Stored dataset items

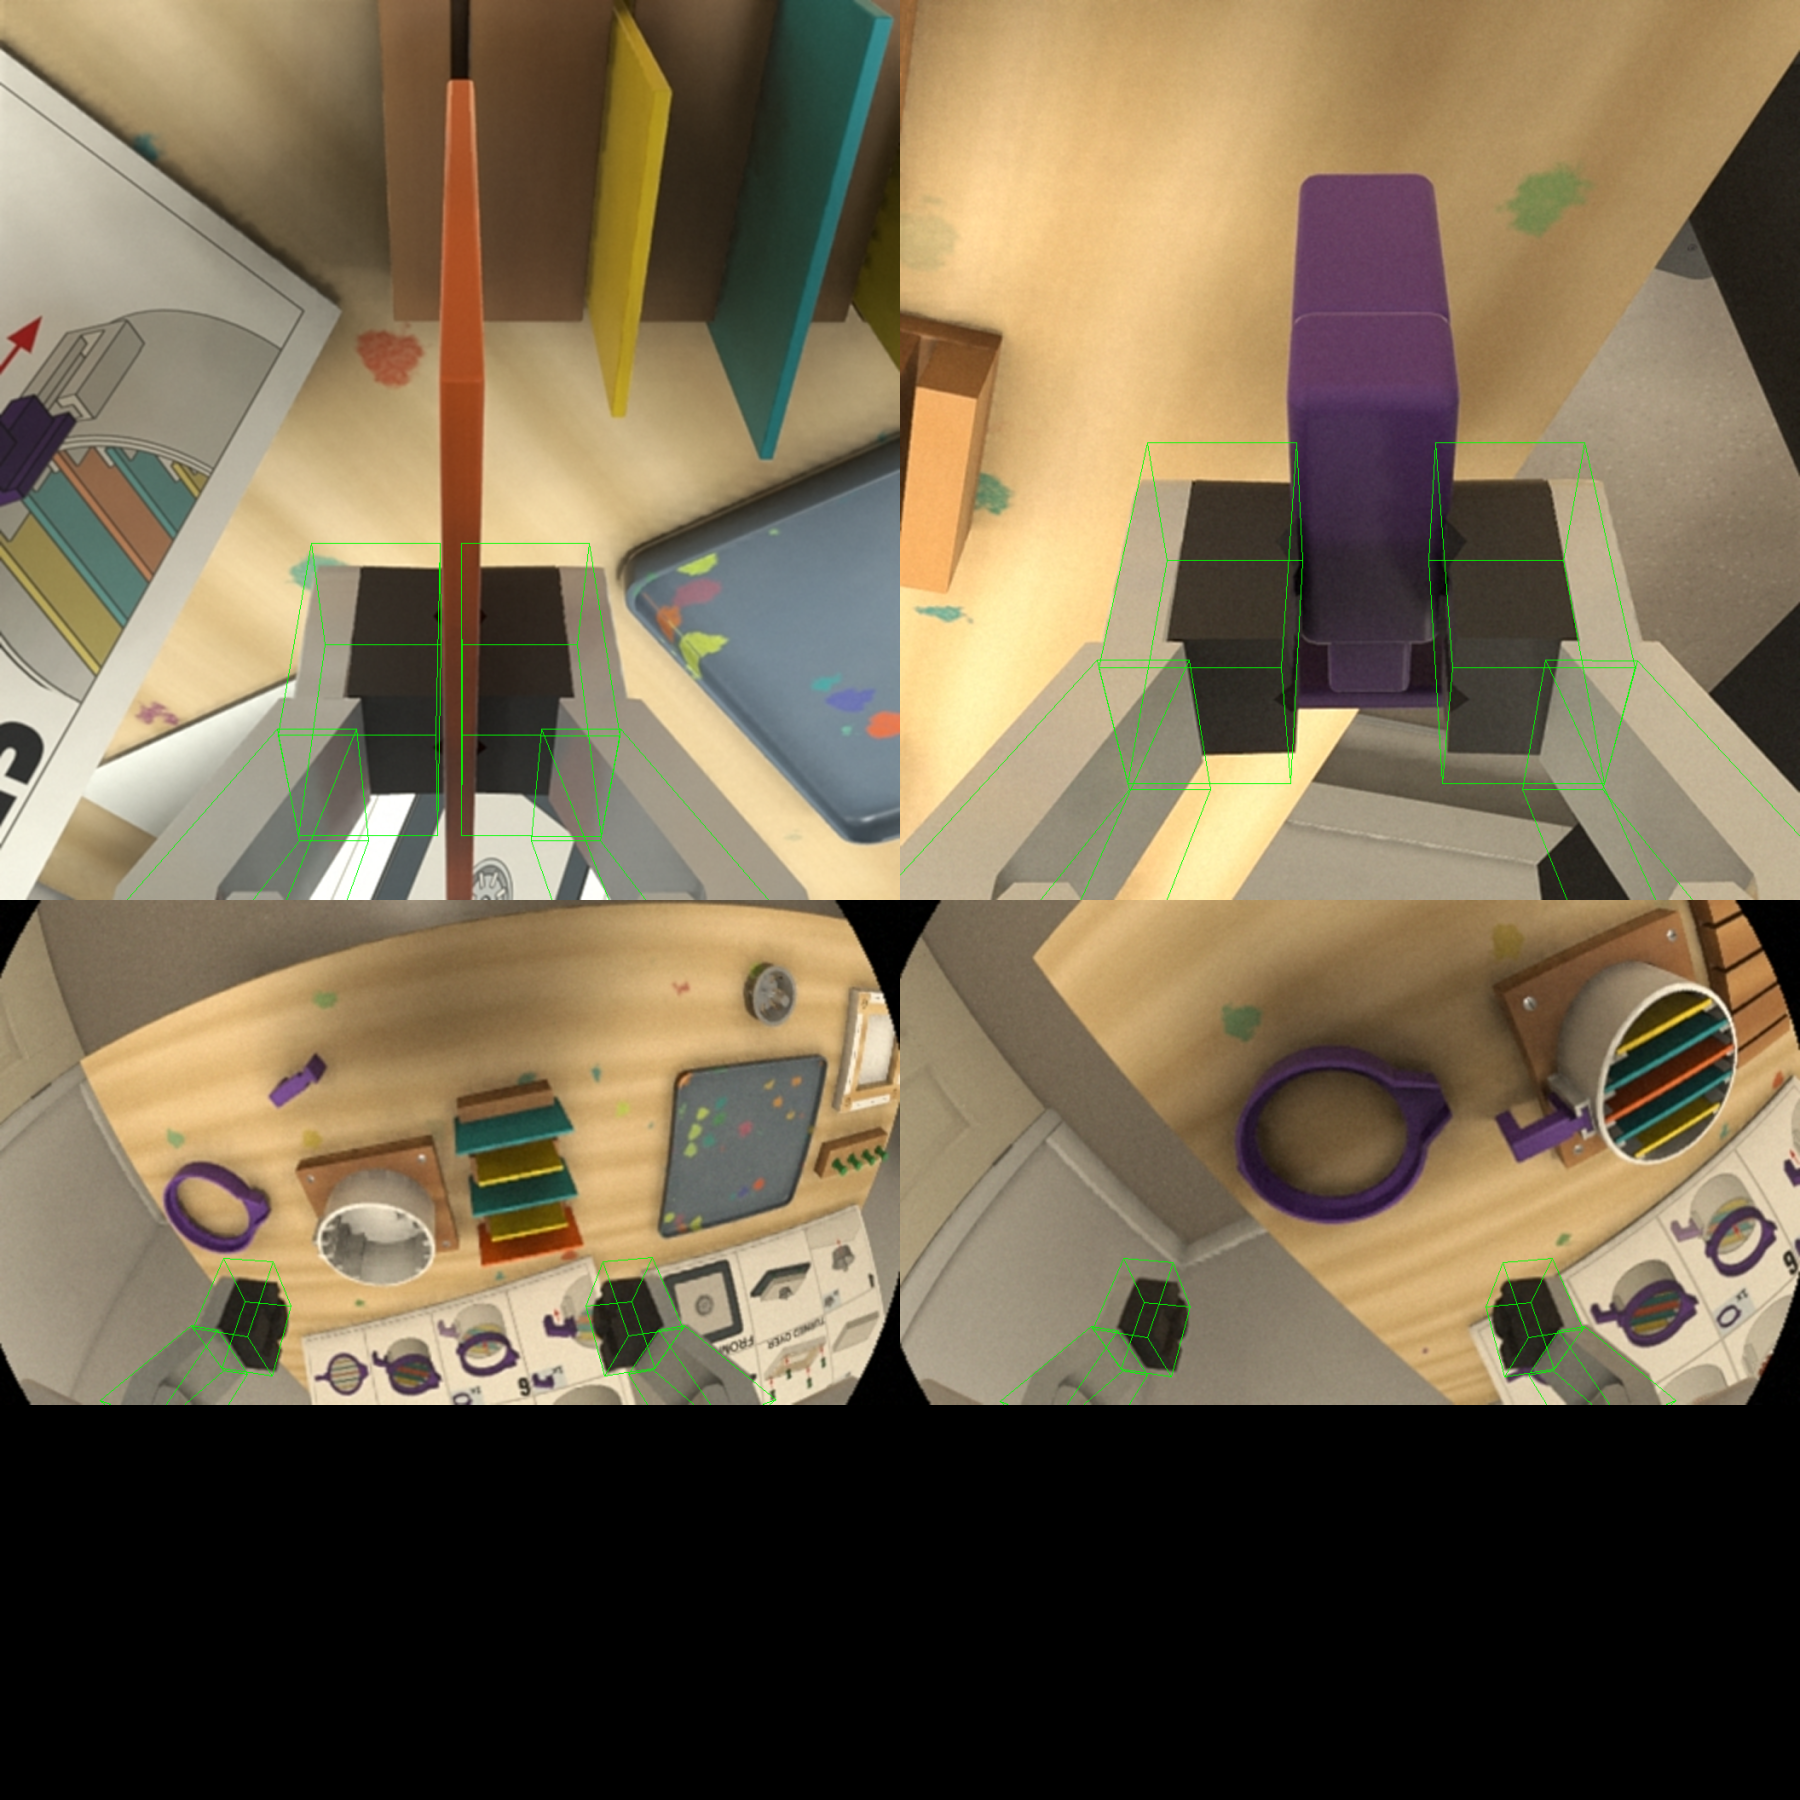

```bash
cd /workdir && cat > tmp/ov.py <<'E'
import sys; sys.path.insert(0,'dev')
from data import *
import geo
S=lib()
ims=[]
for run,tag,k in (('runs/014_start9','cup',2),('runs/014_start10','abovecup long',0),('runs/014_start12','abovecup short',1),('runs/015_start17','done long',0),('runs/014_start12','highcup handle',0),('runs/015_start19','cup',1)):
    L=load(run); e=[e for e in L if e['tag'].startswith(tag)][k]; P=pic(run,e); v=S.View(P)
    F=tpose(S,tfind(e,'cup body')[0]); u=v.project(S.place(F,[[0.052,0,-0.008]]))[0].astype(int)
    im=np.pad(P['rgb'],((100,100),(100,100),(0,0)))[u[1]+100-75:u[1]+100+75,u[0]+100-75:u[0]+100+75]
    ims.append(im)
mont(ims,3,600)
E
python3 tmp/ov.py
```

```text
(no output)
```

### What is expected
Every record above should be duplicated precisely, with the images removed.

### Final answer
```bash
cd /workdir && cat > tmp/ov.py <<'E'
import sys; sys.path.insert(0,'dev')
from data import *
import geo
S=lib()
ims=[]
for run,tag,k in (('runs/014_start9','cup',2),('runs/014_start10','abovecup long',0),('runs/014_start12','abovecup short',1),('runs/015_start17','done long',0),('runs/014_start12','highcup handle',0),('runs/015_start19','cup',1)):
    L=load(run); e=[e for e in L if e['tag'].startswith(tag)][k]; P=pic(run,e); v=S.View(P)
    F=tpose(S,tfind(e,'cup body')[0]); u=v.project(S.place(F,[[0.052,0,-0.008]]))[0].astype(int)
    im=np.pad(P['rgb'],((100,100),(100,100),(0,0)))[u[1]+100-75:u[1]+100+75,u[0]+100-75:u[0]+100+75]
    ims.append(im)
mont(ims,3,600)
E
python3 tmp/ov.py
```

```text
(no output)
```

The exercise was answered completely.